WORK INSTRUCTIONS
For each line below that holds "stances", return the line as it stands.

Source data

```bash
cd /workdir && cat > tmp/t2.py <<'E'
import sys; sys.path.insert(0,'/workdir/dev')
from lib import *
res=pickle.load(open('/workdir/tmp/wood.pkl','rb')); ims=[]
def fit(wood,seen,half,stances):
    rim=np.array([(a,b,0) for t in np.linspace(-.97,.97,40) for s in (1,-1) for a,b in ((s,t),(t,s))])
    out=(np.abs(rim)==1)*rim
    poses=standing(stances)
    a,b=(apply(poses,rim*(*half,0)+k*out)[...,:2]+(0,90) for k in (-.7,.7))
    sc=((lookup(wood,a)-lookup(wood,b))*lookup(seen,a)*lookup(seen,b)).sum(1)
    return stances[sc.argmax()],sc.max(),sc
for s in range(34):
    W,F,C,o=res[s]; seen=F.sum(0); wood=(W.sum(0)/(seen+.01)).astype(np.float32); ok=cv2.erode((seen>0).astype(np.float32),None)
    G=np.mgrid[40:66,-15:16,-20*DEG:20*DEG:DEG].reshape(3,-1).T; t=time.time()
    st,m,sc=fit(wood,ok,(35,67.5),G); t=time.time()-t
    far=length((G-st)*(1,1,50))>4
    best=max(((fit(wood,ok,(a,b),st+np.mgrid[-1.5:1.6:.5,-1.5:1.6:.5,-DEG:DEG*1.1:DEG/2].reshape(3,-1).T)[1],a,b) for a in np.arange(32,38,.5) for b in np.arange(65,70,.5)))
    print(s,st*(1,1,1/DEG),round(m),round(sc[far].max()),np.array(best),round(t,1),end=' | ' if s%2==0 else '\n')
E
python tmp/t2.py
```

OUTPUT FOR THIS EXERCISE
def fit(wood,seen,half,stances):
    poses=standing(stances)
    return stances[sc.argmax()],sc.max(),sc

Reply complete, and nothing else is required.